Henrichs Insurance's motion to dismiss focuses on the issue of whether the Trustee set forth sufficient facts to state a plausible claim that Henrichs Insurance was an insider when the transfer at issue was made. The transfer was alleged to have been made on November 1, 2016, and the Debtors filed their bankruptcy on May 10, 2017. Because the transfer was made more than 90 days before the filing, it is avoidable only if it was made to an insider. Accordingly, to avoid dismissal, the Trustee was required to plead a plausible claim that Henrichs Insurance was an insider to the Debtors on November 1, 2016. See Prunty v. Terry (In re Paschall), 408 B.R. 79, 86 (E.D. Va. 2009) (whether an individual is an insider is determined by the relationship at the time of the transfer). Unfortunately for the Trustee, her Amended Complaint falls woefully short of stating a plausible claim that Henrichs Insurance was an insider to the Debtors on November 1, 2016.

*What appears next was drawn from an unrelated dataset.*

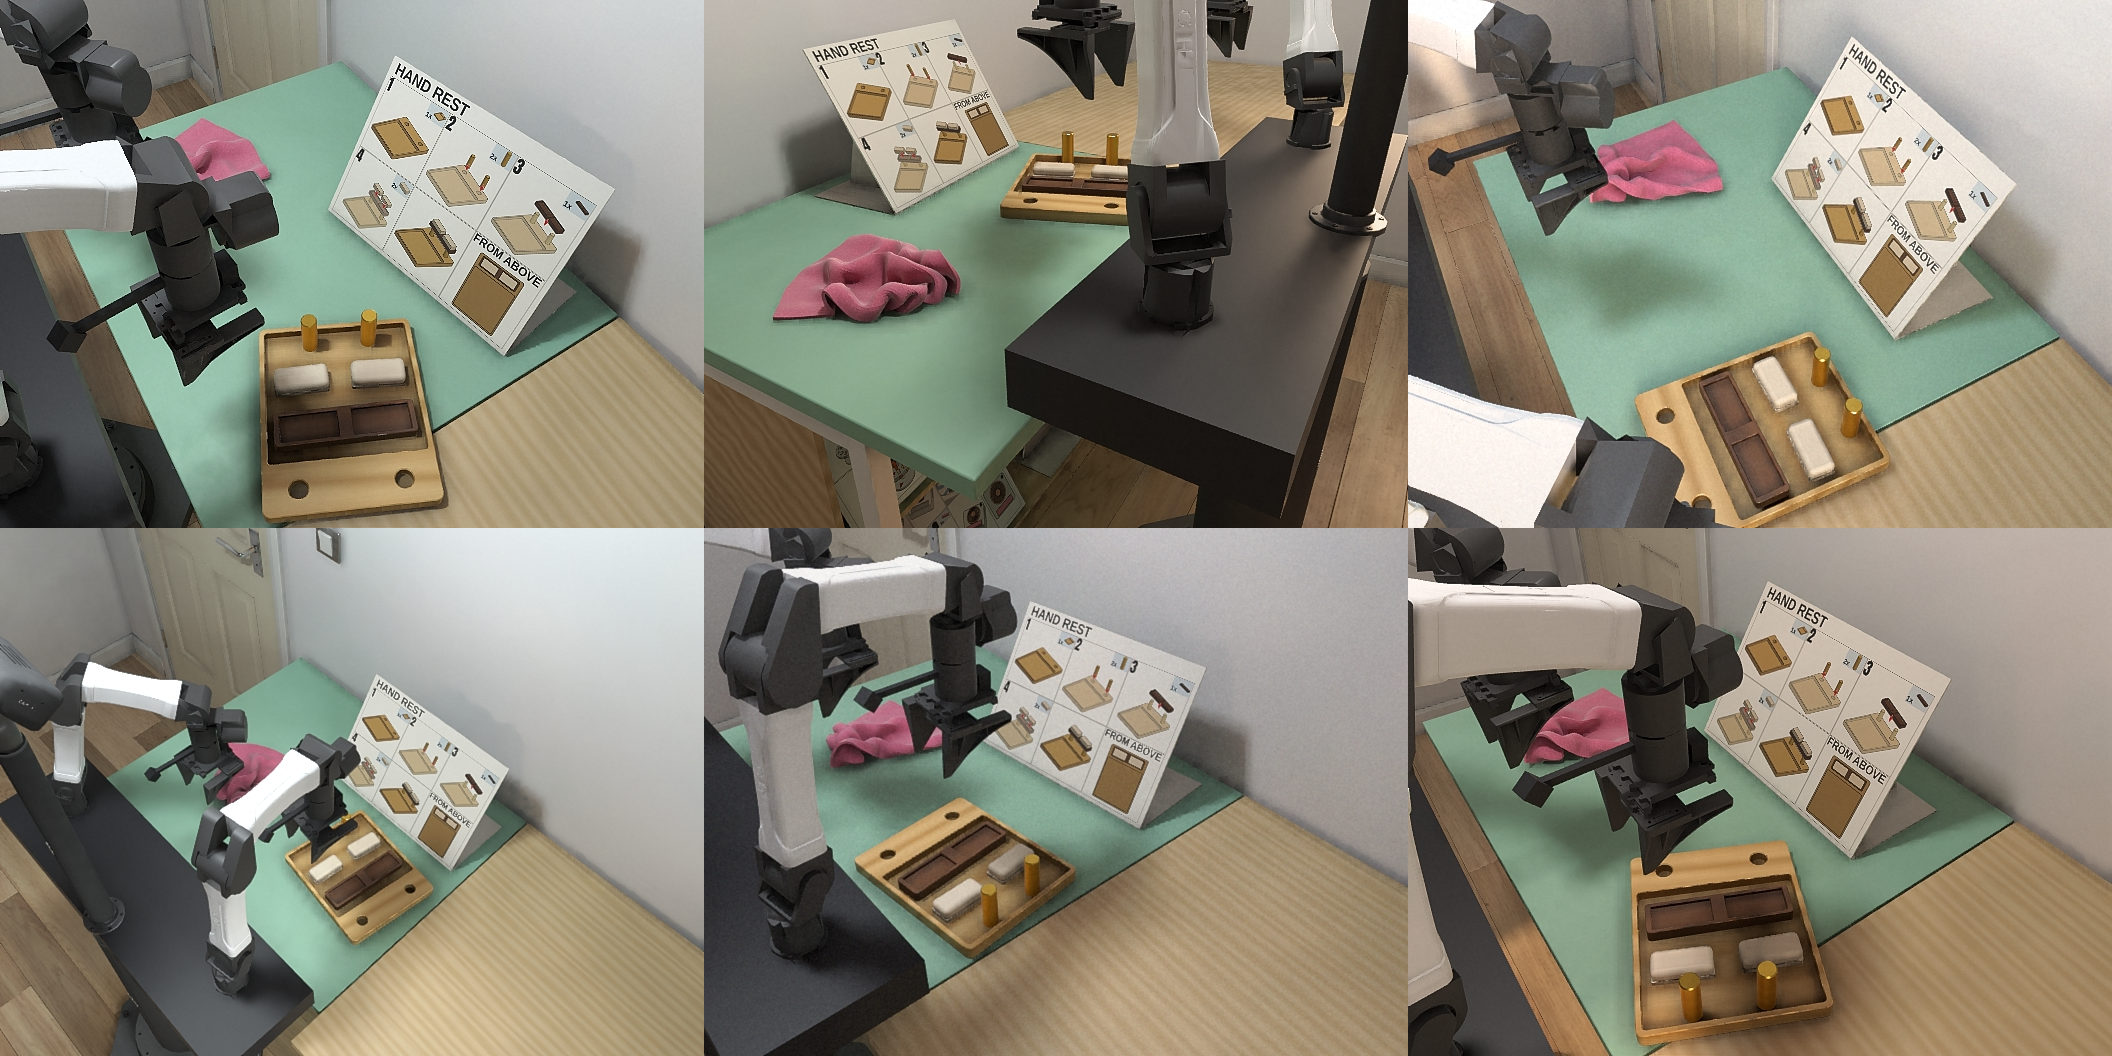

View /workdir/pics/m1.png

A. The Amended Complaint Fails to State a Plausible Claim that Henrichs Insurance was a Statutory Insider to the Debtors.

The term "insider" is defined in the Code. 11 U.S.C. §101(31). In a case where a debtor is an individual, a corporation is an insider to the debtor if the debtor "is a director, officer, or person in control" of the corporation. 11 U.S.C. §101(31)(A)(iv). The Trustee makes no assertion that the Debtors here have any such relationship to Henrichs Insurance. Thus, she clearly failed to state a claim that Henrichs Insurance was an insider to the Debtors as that term is defined by statute.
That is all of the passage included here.